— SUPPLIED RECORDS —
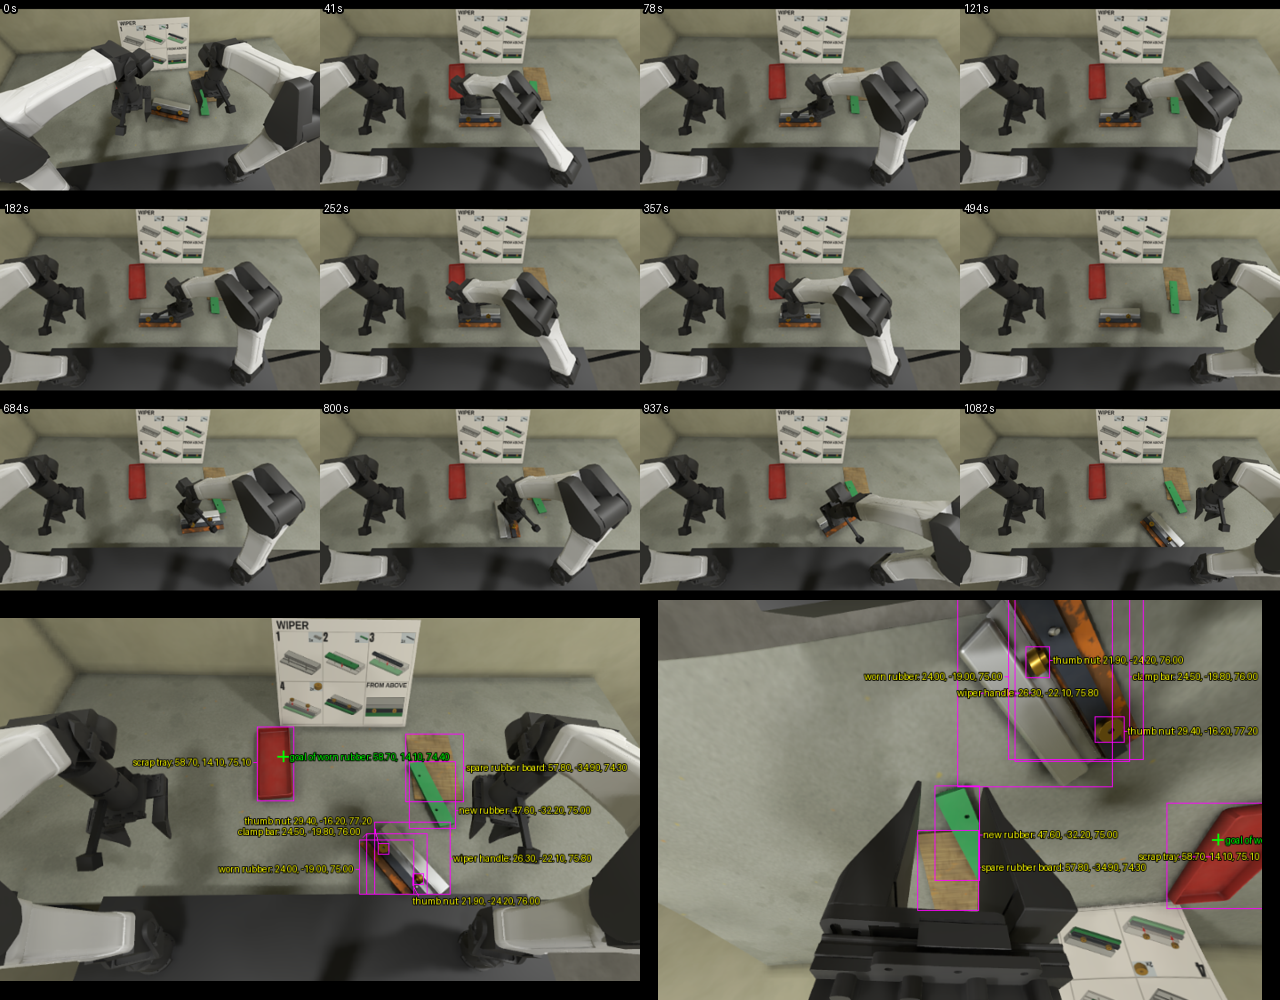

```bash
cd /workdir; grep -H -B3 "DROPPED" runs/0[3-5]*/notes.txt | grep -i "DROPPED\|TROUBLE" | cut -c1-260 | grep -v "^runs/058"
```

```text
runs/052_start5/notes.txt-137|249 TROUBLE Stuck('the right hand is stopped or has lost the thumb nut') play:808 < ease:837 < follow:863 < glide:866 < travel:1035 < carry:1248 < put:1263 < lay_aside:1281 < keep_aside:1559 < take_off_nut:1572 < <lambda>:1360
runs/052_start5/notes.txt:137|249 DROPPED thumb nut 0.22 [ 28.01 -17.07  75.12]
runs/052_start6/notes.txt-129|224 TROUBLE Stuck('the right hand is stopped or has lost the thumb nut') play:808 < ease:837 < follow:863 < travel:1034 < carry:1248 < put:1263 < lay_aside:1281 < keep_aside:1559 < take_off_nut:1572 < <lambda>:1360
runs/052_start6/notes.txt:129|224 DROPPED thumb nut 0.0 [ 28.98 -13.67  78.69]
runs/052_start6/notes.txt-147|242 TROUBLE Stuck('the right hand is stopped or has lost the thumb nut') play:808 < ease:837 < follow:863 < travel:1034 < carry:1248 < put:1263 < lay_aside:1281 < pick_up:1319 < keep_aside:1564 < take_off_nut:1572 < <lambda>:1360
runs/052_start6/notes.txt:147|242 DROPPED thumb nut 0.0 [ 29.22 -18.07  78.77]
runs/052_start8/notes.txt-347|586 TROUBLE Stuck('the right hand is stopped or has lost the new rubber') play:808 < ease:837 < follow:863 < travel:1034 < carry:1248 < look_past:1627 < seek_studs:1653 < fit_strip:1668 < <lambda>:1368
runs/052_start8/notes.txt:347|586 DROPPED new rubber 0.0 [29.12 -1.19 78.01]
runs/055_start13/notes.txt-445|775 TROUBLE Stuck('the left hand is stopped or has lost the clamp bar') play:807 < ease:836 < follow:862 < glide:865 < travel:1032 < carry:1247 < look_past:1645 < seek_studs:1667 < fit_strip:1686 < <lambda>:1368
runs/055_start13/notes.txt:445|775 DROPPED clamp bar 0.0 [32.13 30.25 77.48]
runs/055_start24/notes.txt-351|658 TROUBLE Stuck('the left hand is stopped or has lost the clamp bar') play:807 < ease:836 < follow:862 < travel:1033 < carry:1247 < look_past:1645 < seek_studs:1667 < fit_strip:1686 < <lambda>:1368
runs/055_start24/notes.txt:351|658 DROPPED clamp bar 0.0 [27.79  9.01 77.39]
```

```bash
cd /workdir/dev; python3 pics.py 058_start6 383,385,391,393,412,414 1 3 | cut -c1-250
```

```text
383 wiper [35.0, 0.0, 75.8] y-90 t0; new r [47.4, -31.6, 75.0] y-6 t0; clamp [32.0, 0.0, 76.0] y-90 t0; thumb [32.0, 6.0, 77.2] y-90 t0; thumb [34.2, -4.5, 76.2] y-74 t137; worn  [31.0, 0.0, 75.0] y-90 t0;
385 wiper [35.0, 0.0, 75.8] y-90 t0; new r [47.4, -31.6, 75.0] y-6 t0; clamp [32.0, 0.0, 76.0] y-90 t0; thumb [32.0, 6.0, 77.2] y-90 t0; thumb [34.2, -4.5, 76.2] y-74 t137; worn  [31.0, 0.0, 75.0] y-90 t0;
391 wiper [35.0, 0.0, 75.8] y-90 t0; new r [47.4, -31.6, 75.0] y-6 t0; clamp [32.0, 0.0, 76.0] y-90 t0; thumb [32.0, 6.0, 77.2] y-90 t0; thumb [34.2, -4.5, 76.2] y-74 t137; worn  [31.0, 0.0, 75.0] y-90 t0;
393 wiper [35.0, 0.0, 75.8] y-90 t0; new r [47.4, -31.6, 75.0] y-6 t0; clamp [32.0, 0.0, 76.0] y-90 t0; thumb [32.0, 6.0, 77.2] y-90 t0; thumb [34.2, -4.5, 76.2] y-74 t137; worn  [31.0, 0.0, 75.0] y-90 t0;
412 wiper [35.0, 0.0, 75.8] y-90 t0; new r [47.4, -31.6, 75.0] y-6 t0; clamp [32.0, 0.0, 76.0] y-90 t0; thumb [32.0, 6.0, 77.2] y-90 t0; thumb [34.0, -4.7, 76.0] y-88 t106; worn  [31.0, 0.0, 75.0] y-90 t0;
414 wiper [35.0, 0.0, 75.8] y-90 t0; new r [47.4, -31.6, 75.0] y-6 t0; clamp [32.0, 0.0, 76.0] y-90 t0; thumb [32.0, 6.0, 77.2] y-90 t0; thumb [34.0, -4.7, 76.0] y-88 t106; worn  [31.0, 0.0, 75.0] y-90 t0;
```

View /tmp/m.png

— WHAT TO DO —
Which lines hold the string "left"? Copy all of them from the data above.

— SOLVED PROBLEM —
runs/055_start13/notes.txt-445|775 TROUBLE Stuck('the left hand is stopped or has lost the clamp bar') play:807 < ease:836 < follow:862 < glide:865 < travel:1032 < carry:1247 < look_past:1645 < seek_studs:1667 < fit_strip:1686 < <lambda>:1368
runs/055_start24/notes.txt-351|658 TROUBLE Stuck('the left hand is stopped or has lost the clamp bar') play:807 < ease:836 < follow:862 < travel:1033 < carry:1247 < look_past:1645 < seek_studs:1667 < fit_strip:1686 < <lambda>:1368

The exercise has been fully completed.